Aku Pilih Dia

902 223 37
                                    

Hidup adalah tentang pilihan dan kadang pilihan yang diberikan bukanlah sekedar pilihan yang mudah layaknya memilih jenis ice cream. Kadang, pilihan itu berupa dua hal yang sama-sama penting seperti yang kini dihadapi oleh Melody. gadis itu kini dihadapkan pada pilihan antara sahabat dan "teman: yang tentu saja akan mudah untuk memilih sahabat yang lebih lama dia kenal dan dekat dengannya.

Namun, entah bagaimana dia tak bisa dengan cepat memilih Oline dibandingkan dengan Archie. Apakah itu artinya Archie memiliki salah satu tempat di hati Melody? Melody tak berani menjawab karena untuk saat ini hal yang berbau romance harus dia hempaskan. Bukan saatnya.

Bicara tentang Archie, lelaki itu tiba-tiba menelponnya, sungguh kebetulan yang aneh karena saat ini dikepala Melody pun berniat untuk menelpon Archie. "Halo," sapa Melody.

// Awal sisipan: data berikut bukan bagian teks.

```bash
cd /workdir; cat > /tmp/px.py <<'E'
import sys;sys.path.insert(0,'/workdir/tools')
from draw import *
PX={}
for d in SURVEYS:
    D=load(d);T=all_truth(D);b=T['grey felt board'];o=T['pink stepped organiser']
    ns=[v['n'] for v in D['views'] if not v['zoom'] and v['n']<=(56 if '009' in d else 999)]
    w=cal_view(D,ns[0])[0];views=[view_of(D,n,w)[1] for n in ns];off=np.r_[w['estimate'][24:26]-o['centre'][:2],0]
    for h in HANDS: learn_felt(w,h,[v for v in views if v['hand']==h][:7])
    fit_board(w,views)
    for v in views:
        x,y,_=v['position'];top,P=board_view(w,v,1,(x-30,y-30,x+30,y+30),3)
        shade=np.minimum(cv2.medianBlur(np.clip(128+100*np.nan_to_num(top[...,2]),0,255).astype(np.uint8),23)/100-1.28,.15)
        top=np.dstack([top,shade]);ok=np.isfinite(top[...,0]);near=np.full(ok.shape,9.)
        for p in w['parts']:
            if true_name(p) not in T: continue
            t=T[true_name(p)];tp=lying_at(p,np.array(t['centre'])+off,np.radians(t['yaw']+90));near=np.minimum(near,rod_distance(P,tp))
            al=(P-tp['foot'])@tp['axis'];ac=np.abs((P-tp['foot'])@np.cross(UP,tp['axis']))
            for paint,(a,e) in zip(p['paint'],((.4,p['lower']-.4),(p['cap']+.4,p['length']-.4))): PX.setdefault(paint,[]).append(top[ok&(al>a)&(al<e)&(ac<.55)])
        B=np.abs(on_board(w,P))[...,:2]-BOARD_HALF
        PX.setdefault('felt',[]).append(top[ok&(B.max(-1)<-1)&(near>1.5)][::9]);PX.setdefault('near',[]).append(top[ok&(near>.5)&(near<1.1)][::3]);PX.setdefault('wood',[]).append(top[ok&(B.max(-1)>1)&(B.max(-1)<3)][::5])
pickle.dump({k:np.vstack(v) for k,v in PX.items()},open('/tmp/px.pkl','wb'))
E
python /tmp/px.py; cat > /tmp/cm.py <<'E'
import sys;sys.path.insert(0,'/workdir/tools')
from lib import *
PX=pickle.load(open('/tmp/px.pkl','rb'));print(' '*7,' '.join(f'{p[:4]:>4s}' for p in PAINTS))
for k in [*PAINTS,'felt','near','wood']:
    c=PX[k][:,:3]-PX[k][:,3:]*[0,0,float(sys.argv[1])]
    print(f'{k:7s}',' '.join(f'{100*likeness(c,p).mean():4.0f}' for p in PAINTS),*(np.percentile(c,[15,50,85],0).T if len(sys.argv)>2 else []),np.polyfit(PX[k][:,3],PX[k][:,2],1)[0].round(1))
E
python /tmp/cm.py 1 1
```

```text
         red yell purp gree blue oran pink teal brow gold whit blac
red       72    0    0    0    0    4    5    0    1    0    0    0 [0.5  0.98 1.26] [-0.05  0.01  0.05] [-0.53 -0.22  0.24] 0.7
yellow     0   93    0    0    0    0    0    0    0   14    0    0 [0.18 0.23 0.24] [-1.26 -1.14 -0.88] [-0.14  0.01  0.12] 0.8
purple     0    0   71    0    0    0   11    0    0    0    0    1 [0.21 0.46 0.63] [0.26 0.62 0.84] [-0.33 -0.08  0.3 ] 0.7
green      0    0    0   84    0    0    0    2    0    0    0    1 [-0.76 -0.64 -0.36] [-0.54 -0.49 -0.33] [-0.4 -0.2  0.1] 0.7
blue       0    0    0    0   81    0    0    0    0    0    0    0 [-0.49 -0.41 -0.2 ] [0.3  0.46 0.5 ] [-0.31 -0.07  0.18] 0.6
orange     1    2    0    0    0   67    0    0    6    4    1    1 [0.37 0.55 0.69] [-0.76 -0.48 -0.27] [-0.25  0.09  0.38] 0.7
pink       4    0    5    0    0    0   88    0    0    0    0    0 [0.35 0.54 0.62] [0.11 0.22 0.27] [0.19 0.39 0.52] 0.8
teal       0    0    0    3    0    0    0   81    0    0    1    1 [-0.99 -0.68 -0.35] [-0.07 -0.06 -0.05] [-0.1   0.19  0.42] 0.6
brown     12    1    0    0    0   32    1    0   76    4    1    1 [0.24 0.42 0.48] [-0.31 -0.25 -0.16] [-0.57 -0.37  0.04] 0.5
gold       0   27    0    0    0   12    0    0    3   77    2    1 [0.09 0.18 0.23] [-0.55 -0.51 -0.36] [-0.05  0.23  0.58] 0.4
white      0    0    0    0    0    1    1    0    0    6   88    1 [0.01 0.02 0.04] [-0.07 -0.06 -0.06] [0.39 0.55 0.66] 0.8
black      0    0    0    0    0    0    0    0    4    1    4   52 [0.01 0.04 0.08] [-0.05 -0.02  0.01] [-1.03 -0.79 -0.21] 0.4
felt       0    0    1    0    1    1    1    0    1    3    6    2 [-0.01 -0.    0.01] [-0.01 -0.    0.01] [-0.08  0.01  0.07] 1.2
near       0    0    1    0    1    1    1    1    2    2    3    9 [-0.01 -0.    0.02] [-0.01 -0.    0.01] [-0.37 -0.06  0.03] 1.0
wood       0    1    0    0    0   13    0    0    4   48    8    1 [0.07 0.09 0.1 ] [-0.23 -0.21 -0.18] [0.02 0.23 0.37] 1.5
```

"Gue di luar rumah lo, gue ketok pintu tapi nggak ada yang bukain. Lo di rumah kan?" Berita tentang keberadaan Archie tentu membuat Melody panik bukan main, dia berniat hanya bicara dengan archie melalui telepon bukan muka ketemu muka. Jika seperti ini bagaimana Melody bisa menata bahasanya jika mata Archie terlalu mengintimidasinya.

"Aku .. aku di rumah."

"Mama?" Tentu saja mama yang dimaksud Archie adalah mama dari melody bukan mamanya yang sempat mengamuk karena luka di lengan Archie beberapa menit yang lalu.

"Mama di rumah juga, tapi mungkin lagi di kamar jadi nggak denger."

"Ya udah sekarang turun, bukannya ada yang perlu kita omongin?" Deg, seketika Melody merasa bahwa Archie adalah sejenis cenayang yang bisa tahu apa yang ada dalam pikirannya.

"Archie, aku males buat turun. Kita ngomong lewat hp aja ya."Archie mendesah mungkin kesal karena langkah selanjutnya yang lelaki itu ambil adalah mematikan panggilan tersebut.

"Dia marah?" tanya Melody pada Hank yang tak memberi jawaban apapun selain dengkuran halus menggemaskan.

"Dia marah." Kali ini Melody yakin bahwa Archie marah.

"Gue nggak marah." Sebuah suara terdengar dari arah balkon kamarnya dan jika itu bukan jin yang menyamar maka itu adalah Archie.

"Archie?" tanyanya memastikan apakah itu benar wujud Archie atau makhluk lain.

"Siapa lagi?" tanyanya kemudian masuk ke dalam kamar Melody dan duduk di karpet dengan bersila.

"Ngapain ke sini?" tanya Melody masih bingung, kenapa lelaki tampan badung ini naik ke kamarnya yang tak pernah dimasuki lelaki lain selain keluarganya.

"Lo bilang lo males turun, ya udah gue naik." Jawaban yang masuk akal, tapi jelas apa yang dilakukan oleh Archie akan memberikan beberapa akibat yang nantinya bisa merugikan lelaki itu, mati misalnya.

"Kenapa lewat tembok? Kenapa nggak masuk aja? Kalo kamu mati gimana?" Kali ini Melody marah, jika saja Archie sedikit membuat kesalahan rumahnya akan muncul di salah satu surat kabar dengan berita "Diduga karena sang pemilik rumah enggan membukakan pintu seorang tamu rela naik tembok dan terjatuh hingga meninggal.

"Karena lo nggak bukain pintu! Lagian nggak ada ceritanya orang mati jatuh dari lantai 2, nggak usah lebay." Archie dengan gaya sinisnya.

"Jangan disepelein Archie! Orang jatuh di kamar mandi aja bisa mati apalagi dari lantai 2." Jika dipikir-pikir ucapan Melody cukup masuk akal mengingat ada beberapa orang tua temannya yang meninggal setelah kepeleset di kamar mandi.

"Oke, oke. Terserah lo." Archie memilih untuk tak memperpanjang urusan naik-naik ke kamar Melody.

"Jangan terserah! Kamu harusnya nggak naik-naik kayak gitu! Bahaya! Jangan diulang lagi."